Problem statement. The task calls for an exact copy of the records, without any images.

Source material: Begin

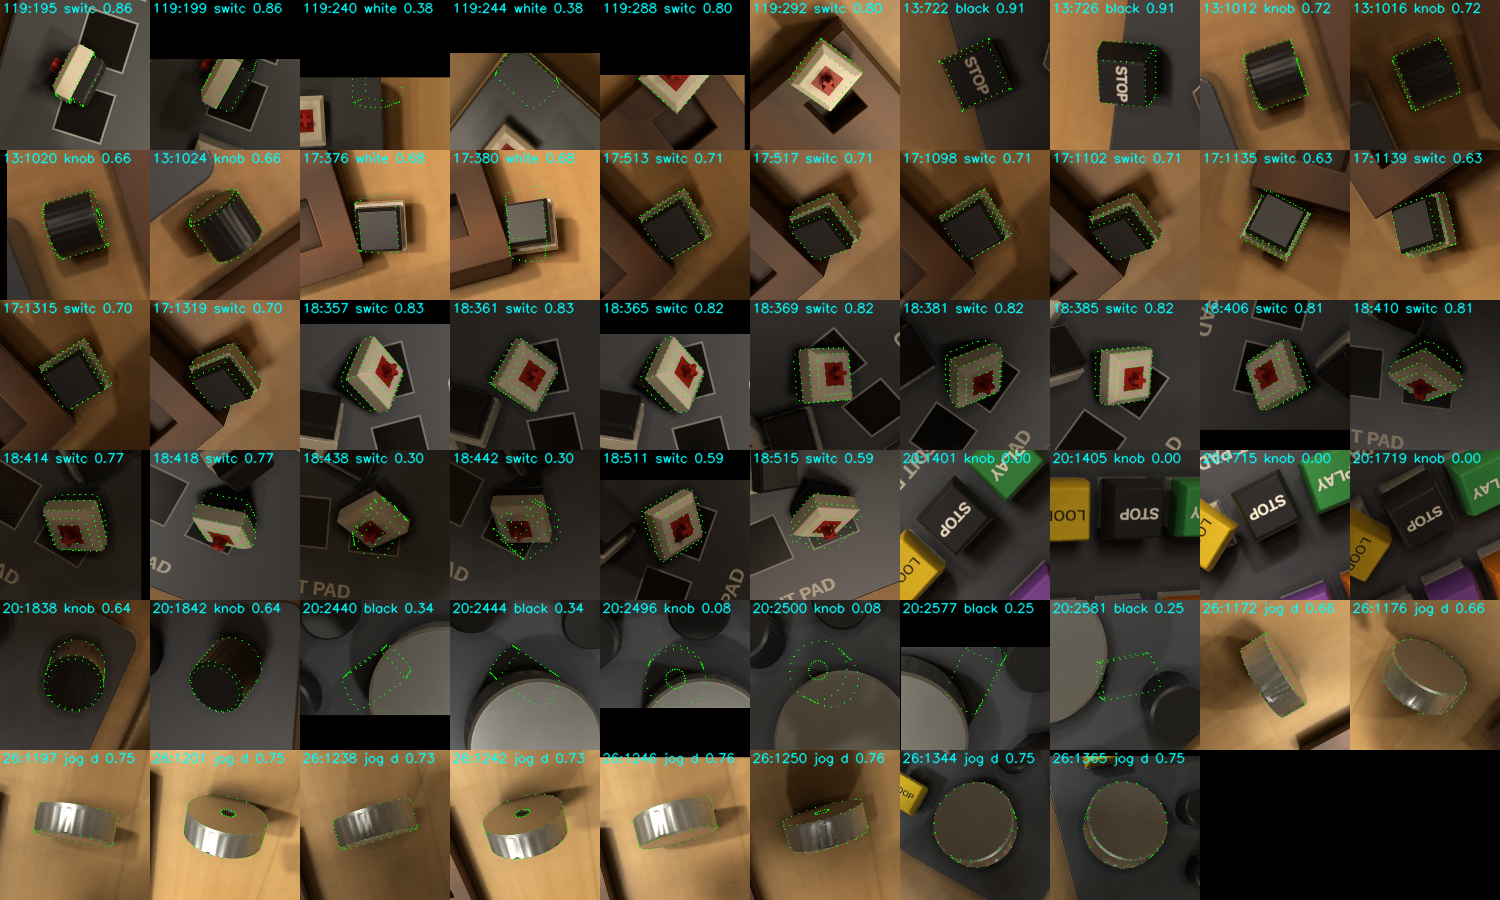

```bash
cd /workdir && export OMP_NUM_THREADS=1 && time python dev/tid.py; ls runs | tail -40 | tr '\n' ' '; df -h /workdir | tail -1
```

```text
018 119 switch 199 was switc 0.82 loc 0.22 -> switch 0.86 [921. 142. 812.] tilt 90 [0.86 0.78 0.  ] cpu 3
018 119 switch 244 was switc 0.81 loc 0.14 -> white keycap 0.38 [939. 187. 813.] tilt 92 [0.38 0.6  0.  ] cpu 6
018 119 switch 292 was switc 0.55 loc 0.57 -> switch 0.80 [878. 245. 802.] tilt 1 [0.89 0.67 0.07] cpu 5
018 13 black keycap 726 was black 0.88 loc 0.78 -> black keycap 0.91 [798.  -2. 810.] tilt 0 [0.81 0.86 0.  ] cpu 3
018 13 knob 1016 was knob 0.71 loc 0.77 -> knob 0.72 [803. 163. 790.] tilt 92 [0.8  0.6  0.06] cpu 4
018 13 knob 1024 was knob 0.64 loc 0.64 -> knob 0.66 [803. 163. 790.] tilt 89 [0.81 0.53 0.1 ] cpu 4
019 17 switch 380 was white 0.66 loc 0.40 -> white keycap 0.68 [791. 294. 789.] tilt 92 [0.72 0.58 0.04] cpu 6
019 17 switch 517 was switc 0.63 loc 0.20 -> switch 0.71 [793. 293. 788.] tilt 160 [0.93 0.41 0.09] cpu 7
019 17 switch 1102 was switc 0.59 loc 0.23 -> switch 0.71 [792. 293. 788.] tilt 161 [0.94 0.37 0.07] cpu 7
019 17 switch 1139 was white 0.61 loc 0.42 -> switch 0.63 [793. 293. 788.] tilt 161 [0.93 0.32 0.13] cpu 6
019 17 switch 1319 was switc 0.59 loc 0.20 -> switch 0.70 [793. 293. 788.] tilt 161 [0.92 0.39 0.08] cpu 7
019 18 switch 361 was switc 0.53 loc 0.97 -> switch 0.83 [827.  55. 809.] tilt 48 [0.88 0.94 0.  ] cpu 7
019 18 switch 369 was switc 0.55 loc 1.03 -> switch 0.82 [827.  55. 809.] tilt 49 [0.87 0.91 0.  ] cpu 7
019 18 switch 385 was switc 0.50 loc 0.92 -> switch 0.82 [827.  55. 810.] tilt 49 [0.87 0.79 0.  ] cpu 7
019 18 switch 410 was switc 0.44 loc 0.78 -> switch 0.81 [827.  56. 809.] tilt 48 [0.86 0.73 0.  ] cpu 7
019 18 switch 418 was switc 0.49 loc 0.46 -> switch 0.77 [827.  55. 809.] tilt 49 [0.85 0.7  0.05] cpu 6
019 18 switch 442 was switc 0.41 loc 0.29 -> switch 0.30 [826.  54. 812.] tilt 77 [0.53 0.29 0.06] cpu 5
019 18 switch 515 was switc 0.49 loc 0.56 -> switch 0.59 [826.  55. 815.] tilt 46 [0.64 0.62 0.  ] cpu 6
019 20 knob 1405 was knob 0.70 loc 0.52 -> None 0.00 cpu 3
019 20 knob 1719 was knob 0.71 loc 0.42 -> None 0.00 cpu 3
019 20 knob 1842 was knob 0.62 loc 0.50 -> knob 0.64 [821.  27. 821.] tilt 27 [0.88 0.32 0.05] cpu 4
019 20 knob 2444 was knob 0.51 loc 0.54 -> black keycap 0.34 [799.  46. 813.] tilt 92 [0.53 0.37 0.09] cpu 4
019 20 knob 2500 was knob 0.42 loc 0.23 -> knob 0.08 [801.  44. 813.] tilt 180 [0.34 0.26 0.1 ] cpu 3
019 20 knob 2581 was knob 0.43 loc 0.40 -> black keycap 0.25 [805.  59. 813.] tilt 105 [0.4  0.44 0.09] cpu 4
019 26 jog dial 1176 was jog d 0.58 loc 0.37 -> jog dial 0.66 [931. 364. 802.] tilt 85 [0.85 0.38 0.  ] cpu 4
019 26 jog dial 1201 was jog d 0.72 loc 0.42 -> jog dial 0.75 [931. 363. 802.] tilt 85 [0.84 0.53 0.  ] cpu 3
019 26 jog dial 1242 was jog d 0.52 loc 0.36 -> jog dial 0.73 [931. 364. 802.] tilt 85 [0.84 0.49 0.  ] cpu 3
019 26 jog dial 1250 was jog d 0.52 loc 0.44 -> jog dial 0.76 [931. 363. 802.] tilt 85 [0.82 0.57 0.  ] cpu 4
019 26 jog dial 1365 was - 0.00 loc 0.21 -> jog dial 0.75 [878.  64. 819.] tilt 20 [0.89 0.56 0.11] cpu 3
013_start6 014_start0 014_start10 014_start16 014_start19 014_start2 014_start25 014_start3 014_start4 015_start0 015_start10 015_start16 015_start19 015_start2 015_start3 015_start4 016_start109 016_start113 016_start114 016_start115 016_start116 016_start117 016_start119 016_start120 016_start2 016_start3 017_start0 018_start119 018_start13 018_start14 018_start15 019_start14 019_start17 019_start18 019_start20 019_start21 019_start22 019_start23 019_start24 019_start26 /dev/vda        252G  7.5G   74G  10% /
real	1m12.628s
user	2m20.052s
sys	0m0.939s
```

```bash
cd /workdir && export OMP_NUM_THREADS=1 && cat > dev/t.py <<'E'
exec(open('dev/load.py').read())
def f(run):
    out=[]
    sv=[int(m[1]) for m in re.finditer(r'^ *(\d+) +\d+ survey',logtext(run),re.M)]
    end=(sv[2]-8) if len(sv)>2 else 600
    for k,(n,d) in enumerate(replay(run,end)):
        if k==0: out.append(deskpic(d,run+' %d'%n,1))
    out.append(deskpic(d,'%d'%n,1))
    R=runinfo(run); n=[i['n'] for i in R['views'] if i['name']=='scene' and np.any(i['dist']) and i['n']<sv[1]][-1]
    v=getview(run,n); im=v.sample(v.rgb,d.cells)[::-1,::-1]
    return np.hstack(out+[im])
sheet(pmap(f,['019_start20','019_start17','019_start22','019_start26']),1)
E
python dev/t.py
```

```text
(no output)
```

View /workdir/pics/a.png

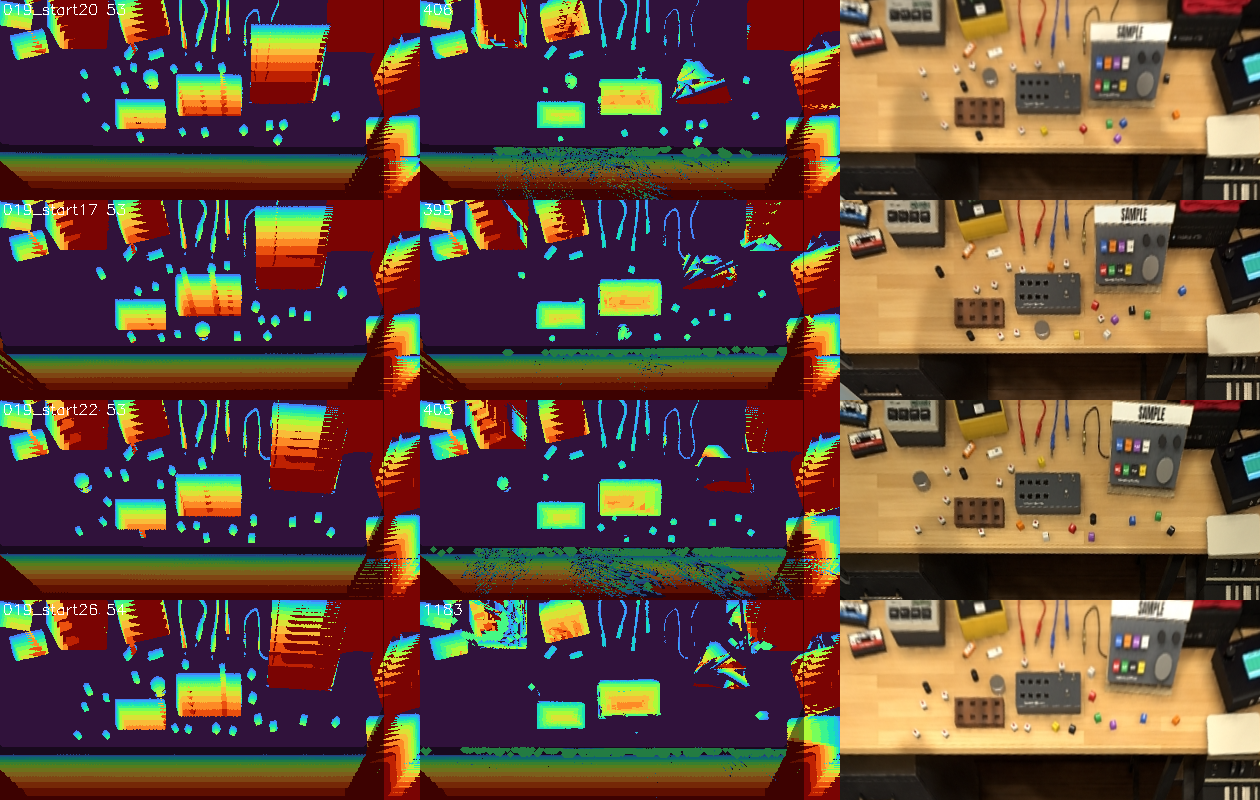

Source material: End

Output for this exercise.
```bash
cd /workdir && export OMP_NUM_THREADS=1 && time python dev/tid.py; ls runs | tail -40 | tr '\n' ' '; df -h /workdir | tail -1
```

```text
018 119 switch 199 was switc 0.82 loc 0.22 -> switch 0.86 [921. 142. 812.] tilt 90 [0.86 0.78 0.  ] cpu 3
018 119 switch 244 was switc 0.81 loc 0.14 -> white keycap 0.38 [939. 187. 813.] tilt 92 [0.38 0.6  0.  ] cpu 6
018 119 switch 292 was switc 0.55 loc 0.57 -> switch 0.80 [878. 245. 802.] tilt 1 [0.89 0.67 0.07] cpu 5
018 13 black keycap 726 was black 0.88 loc 0.78 -> black keycap 0.91 [798.  -2. 810.] tilt 0 [0.81 0.86 0.  ] cpu 3
018 13 knob 1016 was knob 0.71 loc 0.77 -> knob 0.72 [803. 163. 790.] tilt 92 [0.8  0.6  0.06] cpu 4
018 13 knob 1024 was knob 0.64 loc 0.64 -> knob 0.66 [803. 163. 790.] tilt 89 [0.81 0.53 0.1 ] cpu 4
019 17 switch 380 was white 0.66 loc 0.40 -> white keycap 0.68 [791. 294. 789.] tilt 92 [0.72 0.58 0.04] cpu 6
019 17 switch 517 was switc 0.63 loc 0.20 -> switch 0.71 [793. 293. 788.] tilt 160 [0.93 0.41 0.09] cpu 7
019 17 switch 1102 was switc 0.59 loc 0.23 -> switch 0.71 [792. 293. 788.] tilt 161 [0.94 0.37 0.07] cpu 7
019 17 switch 1139 was white 0.61 loc 0.42 -> switch 0.63 [793. 293. 788.] tilt 161 [0.93 0.32 0.13] cpu 6
019 17 switch 1319 was switc 0.59 loc 0.20 -> switch 0.70 [793. 293. 788.] tilt 161 [0.92 0.39 0.08] cpu 7
019 18 switch 361 was switc 0.53 loc 0.97 -> switch 0.83 [827.  55. 809.] tilt 48 [0.88 0.94 0.  ] cpu 7
019 18 switch 369 was switc 0.55 loc 1.03 -> switch 0.82 [827.  55. 809.] tilt 49 [0.87 0.91 0.  ] cpu 7
019 18 switch 385 was switc 0.50 loc 0.92 -> switch 0.82 [827.  55. 810.] tilt 49 [0.87 0.79 0.  ] cpu 7
019 18 switch 410 was switc 0.44 loc 0.78 -> switch 0.81 [827.  56. 809.] tilt 48 [0.86 0.73 0.  ] cpu 7
019 18 switch 418 was switc 0.49 loc 0.46 -> switch 0.77 [827.  55. 809.] tilt 49 [0.85 0.7  0.05] cpu 6
019 18 switch 442 was switc 0.41 loc 0.29 -> switch 0.30 [826.  54. 812.] tilt 77 [0.53 0.29 0.06] cpu 5
019 18 switch 515 was switc 0.49 loc 0.56 -> switch 0.59 [826.  55. 815.] tilt 46 [0.64 0.62 0.  ] cpu 6
019 20 knob 1405 was knob 0.70 loc 0.52 -> None 0.00 cpu 3
019 20 knob 1719 was knob 0.71 loc 0.42 -> None 0.00 cpu 3
019 20 knob 1842 was knob 0.62 loc 0.50 -> knob 0.64 [821.  27. 821.] tilt 27 [0.88 0.32 0.05] cpu 4
019 20 knob 2444 was knob 0.51 loc 0.54 -> black keycap 0.34 [799.  46. 813.] tilt 92 [0.53 0.37 0.09] cpu 4
019 20 knob 2500 was knob 0.42 loc 0.23 -> knob 0.08 [801.  44. 813.] tilt 180 [0.34 0.26 0.1 ] cpu 3
019 20 knob 2581 was knob 0.43 loc 0.40 -> black keycap 0.25 [805.  59. 813.] tilt 105 [0.4  0.44 0.09] cpu 4
019 26 jog dial 1176 was jog d 0.58 loc 0.37 -> jog dial 0.66 [931. 364. 802.] tilt 85 [0.85 0.38 0.  ] cpu 4
019 26 jog dial 1201 was jog d 0.72 loc 0.42 -> jog dial 0.75 [931. 363. 802.] tilt 85 [0.84 0.53 0.  ] cpu 3
019 26 jog dial 1242 was jog d 0.52 loc 0.36 -> jog dial 0.73 [931. 364. 802.] tilt 85 [0.84 0.49 0.  ] cpu 3
019 26 jog dial 1250 was jog d 0.52 loc 0.44 -> jog dial 0.76 [931. 363. 802.] tilt 85 [0.82 0.57 0.  ] cpu 4
019 26 jog dial 1365 was - 0.00 loc 0.21 -> jog dial 0.75 [878.  64. 819.] tilt 20 [0.89 0.56 0.11] cpu 3
013_start6 014_start0 014_start10 014_start16 014_start19 014_start2 014_start25 014_start3 014_start4 015_start0 015_start10 015_start16 015_start19 015_start2 015_start3 015_start4 016_start109 016_start113 016_start114 016_start115 016_start116 016_start117 016_start119 016_start120 016_start2 016_start3 017_start0 018_start119 018_start13 018_start14 018_start15 019_start14 019_start17 019_start18 019_start20 019_start21 019_start22 019_start23 019_start24 019_start26 /dev/vda        252G  7.5G   74G  10% /
real	1m12.628s
user	2m20.052s
sys	0m0.939s
```

```bash
cd /workdir && export OMP_NUM_THREADS=1 && cat > dev/t.py <<'E'
exec(open('dev/load.py').read())
def f(run):
    out=[]
    sv=[int(m[1]) for m in re.finditer(r'^ *(\d+) +\d+ survey',logtext(run),re.M)]
    end=(sv[2]-8) if len(sv)>2 else 600
    for k,(n,d) in enumerate(replay(run,end)):
        if k==0: out.append(deskpic(d,run+' %d'%n,1))
    out.append(deskpic(d,'%d'%n,1))
    R=runinfo(run); n=[i['n'] for i in R['views'] if i['name']=='scene' and np.any(i['dist']) and i['n']<sv[1]][-1]
    v=getview(run,n); im=v.sample(v.rgb,d.cells)[::-1,::-1]
    return np.hstack(out+[im])
sheet(pmap(f,['019_start20','019_start17','019_start22','019_start26']),1)
E
python dev/t.py
```

```text
(no output)
```

View /workdir/pics/a.png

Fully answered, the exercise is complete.